Calibrisi walked to the fire stairs, then descended, two steps at a time, to the fourth floor. He moved down a curving glass-walled hallway to the offices of Josh Gant, deputy director of the CIA.
Unlike Calibrisi, Gant had a fancy set of offices, complete with a large entry foyer adorned with framed photographs of Gant posing with President J. P. Dellenbaugh.
Gant’s assistant stood up as Calibrisi marched into the outer office and brushed past her. He stepped into Gant’s office and shut the door.
Gant held his hand over the phone. Gant had on a bow tie and horn-rimmed glasses. He was tan. His hair was brown and neatly coiffed. He had on a seersucker suit, a yellow button-down, and cordovan loafers.
“I’m on a call,” said Gant.
“Get off it.”
Ga
nt stared at Calibrisi.

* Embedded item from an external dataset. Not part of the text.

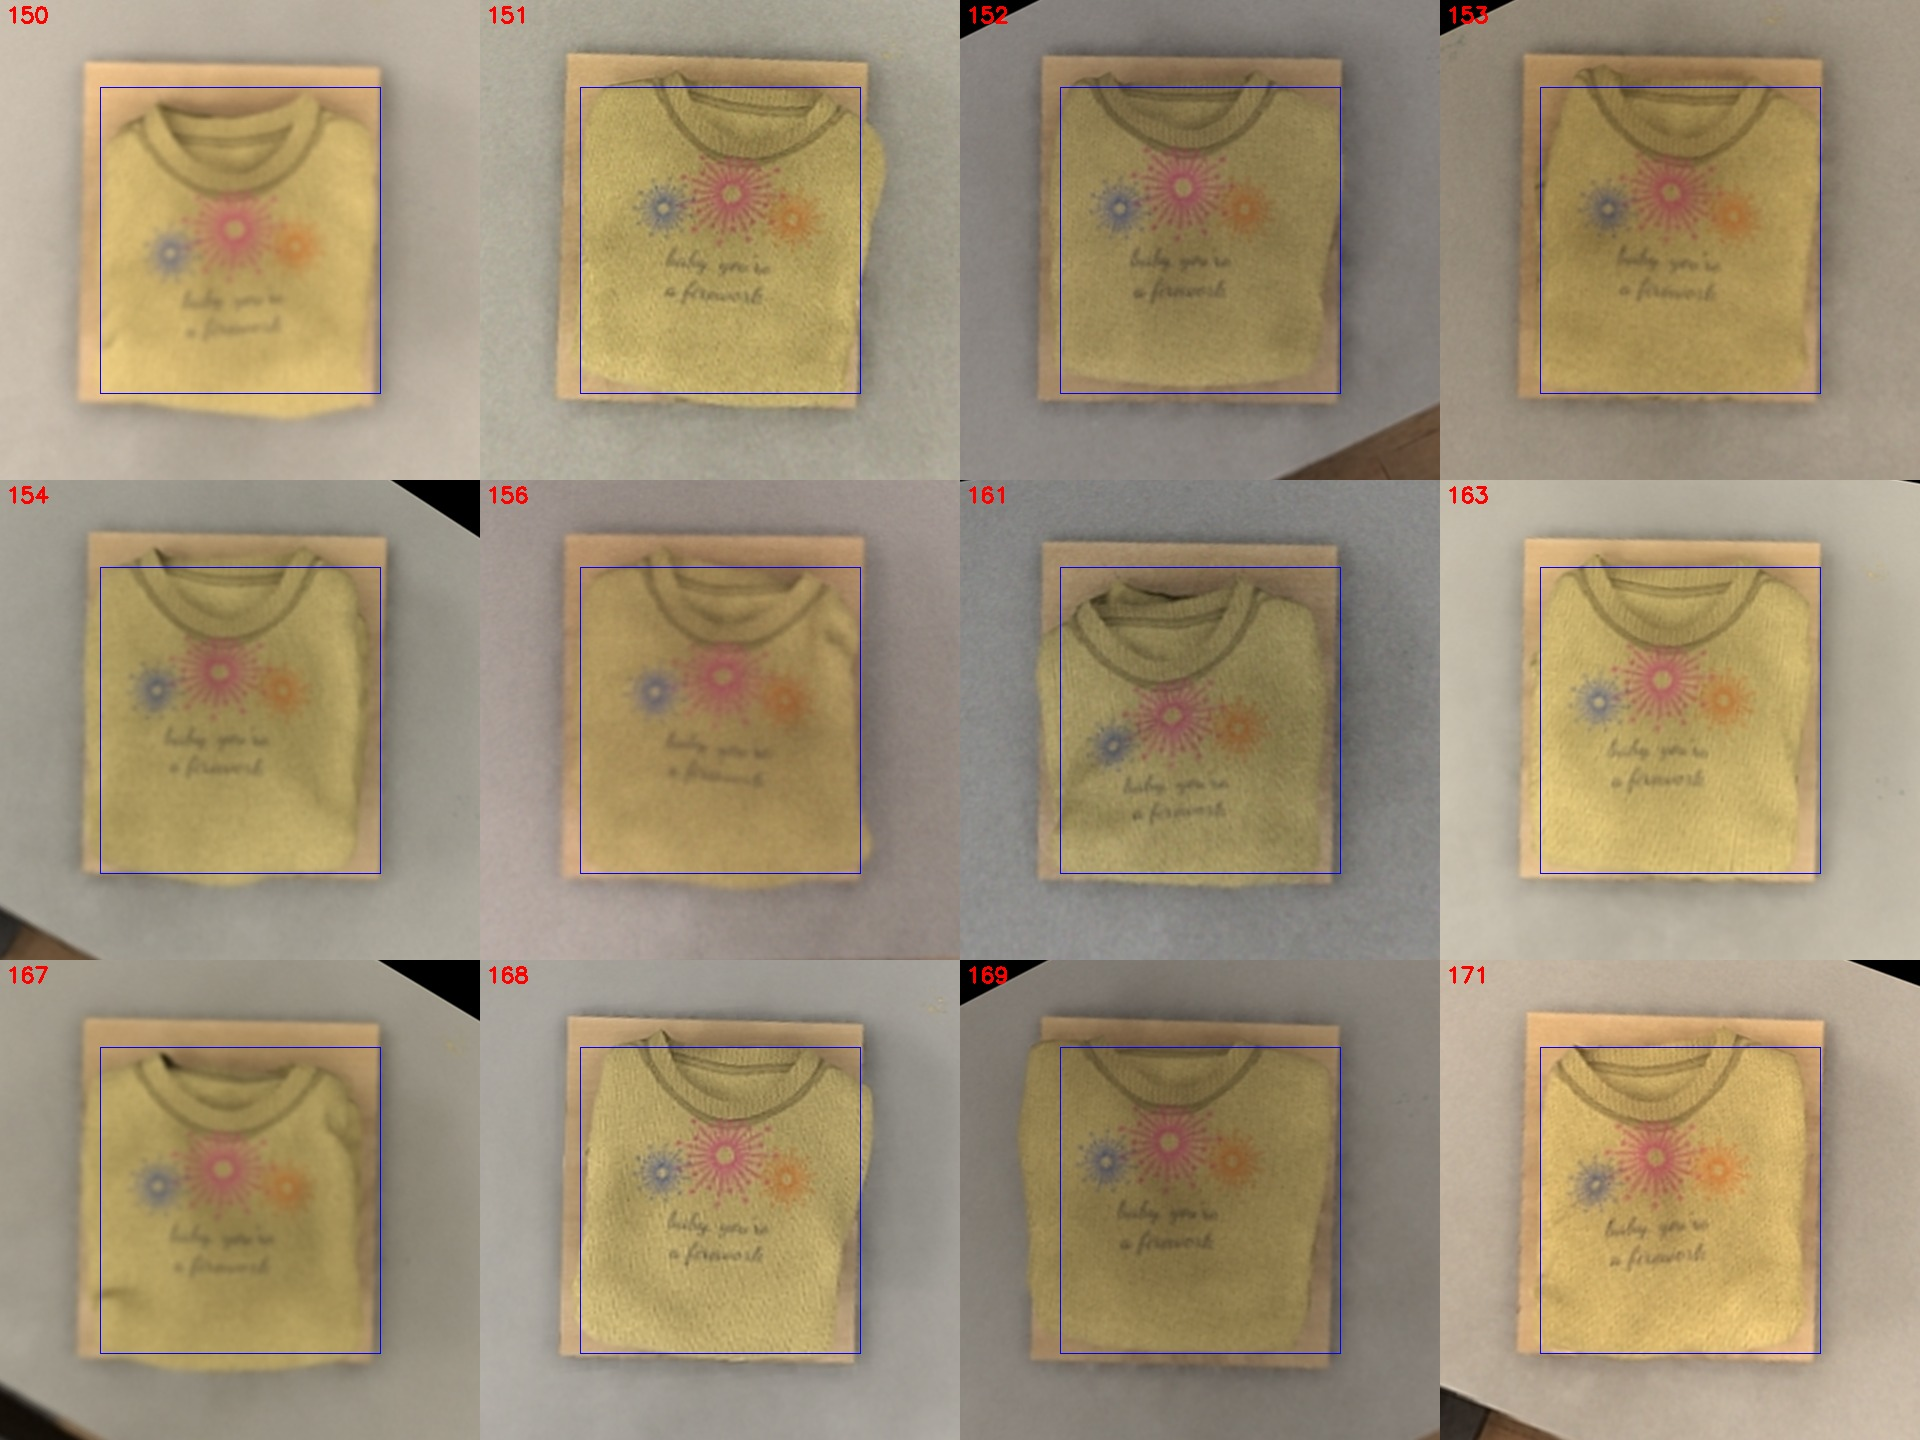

He put the phone back to his ear.
“I’ll call you back.”
“What the hell do you think you’re doing?” asked Calibrisi.
“I was trying to convince my daughter not to change her major from economics to French literature, if you want to know the truth.”
“I’m talking about Dewey Andreas.”
“Sinaloa is in my matrix, Chief. You’re the one who assigned it to me, remember?”
“I’m talking about that psych eval you got Furr to order up,” said Calibrisi.
“He’s got a screw loose, Hector, and I don’t like it when NOCs have loose screws. You shouldn’t either.”
“I’m not going to dignify what you just said,” said Calibrisi, barely controlling his temper. “You stay the fuck away from Dewey. Do you understand me? What you did—using the Senate Intelligence Committee to try and build an incarceration order on Dewey, on U.S. soil—is against the law.”
Calibrisi noted a slightly surprised look on Gant’s face.
“You’re not trying to incarcerate him, are you?” said Calibrisi, studying Gant. “You want a hit order on the man who stopped Alexander Fortuna?”
“That’s absurd,” said Gant. “I don’t want him dead. I just want the right thing to be done. If that means sending Dewey back out in the field, great, I have no issue with that. It’s not personal. If it means removing him to a clinic for a few months, or years, until his value as a breach target is diminished, then that’s what I’m for. We’ve had two NOCs punctured in the last year. It has to stop.”
Calibrisi walked over to Gant’s desk.
“Either you stay away from Dewey, or I’ll call Dellenbaugh and tell him what his little political hack has been doing. You’ll go straight back to whatever hole you crawled out of.”
Gant stared at Calibrisi.
“The president is aware of my concerns and my actions,” said Gant calmly.
Gant held up a small electronic recording device.